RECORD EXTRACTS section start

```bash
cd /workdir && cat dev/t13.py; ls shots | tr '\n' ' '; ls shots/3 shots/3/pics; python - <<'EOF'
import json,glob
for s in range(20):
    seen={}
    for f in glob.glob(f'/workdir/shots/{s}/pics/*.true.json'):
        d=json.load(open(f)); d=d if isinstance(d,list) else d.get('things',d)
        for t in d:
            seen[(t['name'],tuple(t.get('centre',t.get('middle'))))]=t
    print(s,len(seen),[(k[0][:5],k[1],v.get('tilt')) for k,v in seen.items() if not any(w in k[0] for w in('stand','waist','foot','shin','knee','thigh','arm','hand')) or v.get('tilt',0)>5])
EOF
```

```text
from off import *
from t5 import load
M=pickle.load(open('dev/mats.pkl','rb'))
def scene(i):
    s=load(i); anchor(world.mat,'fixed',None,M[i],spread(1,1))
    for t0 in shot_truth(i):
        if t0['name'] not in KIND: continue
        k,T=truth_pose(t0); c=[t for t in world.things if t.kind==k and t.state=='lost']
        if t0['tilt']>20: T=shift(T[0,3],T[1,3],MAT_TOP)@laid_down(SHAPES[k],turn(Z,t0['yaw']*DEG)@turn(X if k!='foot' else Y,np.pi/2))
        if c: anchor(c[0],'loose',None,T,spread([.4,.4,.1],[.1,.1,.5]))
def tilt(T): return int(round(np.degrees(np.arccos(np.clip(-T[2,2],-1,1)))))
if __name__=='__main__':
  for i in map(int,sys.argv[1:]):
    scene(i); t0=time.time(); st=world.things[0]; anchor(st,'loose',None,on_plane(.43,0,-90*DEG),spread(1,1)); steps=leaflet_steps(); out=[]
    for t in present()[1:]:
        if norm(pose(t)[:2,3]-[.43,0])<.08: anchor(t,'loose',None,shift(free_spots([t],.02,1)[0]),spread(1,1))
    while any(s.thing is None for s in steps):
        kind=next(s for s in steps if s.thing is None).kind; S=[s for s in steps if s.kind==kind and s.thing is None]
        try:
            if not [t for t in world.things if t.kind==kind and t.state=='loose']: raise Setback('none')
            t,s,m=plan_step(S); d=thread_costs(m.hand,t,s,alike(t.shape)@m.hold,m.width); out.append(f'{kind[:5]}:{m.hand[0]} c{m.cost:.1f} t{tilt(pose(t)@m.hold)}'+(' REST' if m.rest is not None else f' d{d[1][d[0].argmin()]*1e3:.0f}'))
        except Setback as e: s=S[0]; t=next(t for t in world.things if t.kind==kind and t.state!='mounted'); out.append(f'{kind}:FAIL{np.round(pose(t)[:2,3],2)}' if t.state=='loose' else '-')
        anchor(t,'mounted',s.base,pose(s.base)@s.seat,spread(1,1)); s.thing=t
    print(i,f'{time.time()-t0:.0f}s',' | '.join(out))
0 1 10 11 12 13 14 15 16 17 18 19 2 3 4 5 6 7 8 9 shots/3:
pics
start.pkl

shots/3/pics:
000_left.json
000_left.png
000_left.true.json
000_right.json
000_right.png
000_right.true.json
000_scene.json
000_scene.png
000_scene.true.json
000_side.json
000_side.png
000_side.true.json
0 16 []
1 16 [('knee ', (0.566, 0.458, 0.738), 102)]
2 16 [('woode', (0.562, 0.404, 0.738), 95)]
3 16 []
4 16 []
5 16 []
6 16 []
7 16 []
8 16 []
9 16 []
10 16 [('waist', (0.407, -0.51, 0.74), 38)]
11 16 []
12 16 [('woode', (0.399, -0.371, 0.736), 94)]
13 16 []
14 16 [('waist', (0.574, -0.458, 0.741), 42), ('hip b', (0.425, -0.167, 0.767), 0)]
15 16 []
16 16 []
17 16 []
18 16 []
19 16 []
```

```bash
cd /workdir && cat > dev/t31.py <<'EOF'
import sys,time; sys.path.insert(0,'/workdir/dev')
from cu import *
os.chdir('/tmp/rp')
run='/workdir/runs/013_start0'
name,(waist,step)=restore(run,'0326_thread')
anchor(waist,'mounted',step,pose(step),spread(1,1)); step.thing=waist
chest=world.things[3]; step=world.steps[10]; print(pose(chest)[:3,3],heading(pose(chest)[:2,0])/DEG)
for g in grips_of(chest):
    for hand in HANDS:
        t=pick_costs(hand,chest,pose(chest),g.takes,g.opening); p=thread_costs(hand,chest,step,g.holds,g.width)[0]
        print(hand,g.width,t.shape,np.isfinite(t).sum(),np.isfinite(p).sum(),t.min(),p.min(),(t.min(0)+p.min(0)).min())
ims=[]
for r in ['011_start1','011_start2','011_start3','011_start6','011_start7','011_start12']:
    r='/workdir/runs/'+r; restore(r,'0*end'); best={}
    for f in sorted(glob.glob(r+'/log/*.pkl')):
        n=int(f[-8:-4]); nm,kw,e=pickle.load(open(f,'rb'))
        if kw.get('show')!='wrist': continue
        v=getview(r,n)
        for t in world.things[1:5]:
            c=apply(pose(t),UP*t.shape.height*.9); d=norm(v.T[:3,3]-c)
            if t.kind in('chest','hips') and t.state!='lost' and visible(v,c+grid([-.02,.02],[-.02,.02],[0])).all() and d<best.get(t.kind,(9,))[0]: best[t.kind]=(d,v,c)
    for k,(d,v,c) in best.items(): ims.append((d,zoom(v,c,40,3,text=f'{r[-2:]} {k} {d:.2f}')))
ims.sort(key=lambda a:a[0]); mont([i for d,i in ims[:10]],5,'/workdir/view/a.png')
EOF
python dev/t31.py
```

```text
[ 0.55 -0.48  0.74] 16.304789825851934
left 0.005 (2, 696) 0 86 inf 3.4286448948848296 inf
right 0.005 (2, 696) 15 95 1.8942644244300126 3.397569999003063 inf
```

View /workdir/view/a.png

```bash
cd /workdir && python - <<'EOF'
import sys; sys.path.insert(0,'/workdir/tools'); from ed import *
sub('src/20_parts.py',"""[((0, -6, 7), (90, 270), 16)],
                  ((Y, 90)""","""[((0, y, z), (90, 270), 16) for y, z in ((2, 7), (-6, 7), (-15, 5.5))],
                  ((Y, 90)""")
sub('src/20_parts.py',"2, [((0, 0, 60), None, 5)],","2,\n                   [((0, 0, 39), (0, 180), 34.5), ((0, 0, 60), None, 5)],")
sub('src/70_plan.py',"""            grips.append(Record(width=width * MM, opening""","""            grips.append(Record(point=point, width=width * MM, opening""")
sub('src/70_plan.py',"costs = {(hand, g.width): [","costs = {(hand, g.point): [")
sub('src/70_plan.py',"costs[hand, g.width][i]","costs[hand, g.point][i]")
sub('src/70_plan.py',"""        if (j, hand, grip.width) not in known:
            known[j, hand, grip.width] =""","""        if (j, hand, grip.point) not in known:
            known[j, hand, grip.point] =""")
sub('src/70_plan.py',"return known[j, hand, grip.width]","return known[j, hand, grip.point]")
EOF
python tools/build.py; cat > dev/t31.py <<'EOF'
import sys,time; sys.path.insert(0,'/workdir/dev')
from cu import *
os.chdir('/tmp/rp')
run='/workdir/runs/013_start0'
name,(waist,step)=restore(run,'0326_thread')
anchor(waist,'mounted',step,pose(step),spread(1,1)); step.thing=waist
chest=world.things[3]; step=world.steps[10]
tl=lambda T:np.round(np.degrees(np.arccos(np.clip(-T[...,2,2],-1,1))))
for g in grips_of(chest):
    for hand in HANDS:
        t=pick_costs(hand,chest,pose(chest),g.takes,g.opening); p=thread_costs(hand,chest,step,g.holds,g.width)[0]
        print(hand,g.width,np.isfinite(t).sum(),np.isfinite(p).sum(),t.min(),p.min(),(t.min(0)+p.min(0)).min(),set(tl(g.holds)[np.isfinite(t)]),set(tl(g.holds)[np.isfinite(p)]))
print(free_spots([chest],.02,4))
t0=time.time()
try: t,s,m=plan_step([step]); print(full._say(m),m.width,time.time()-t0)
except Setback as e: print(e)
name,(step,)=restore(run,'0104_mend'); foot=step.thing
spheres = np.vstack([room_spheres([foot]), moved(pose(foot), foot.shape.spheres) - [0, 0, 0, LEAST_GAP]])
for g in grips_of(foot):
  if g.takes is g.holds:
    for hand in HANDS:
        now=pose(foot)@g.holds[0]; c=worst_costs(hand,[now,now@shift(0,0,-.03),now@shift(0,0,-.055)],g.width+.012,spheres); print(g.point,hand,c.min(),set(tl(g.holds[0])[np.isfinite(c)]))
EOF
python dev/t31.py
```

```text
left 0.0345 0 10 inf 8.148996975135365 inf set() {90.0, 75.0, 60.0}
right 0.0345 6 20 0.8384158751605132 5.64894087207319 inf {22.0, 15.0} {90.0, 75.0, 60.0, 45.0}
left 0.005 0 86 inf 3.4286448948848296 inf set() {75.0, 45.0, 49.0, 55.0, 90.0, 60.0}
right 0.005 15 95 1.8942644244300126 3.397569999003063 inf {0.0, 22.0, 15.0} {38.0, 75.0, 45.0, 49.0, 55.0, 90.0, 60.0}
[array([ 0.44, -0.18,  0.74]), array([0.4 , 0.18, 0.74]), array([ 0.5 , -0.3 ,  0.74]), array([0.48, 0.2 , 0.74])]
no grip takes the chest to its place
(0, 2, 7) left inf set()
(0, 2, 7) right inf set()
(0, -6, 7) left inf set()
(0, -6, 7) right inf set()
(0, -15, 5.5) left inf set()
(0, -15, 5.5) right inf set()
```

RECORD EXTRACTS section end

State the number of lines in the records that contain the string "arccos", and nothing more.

2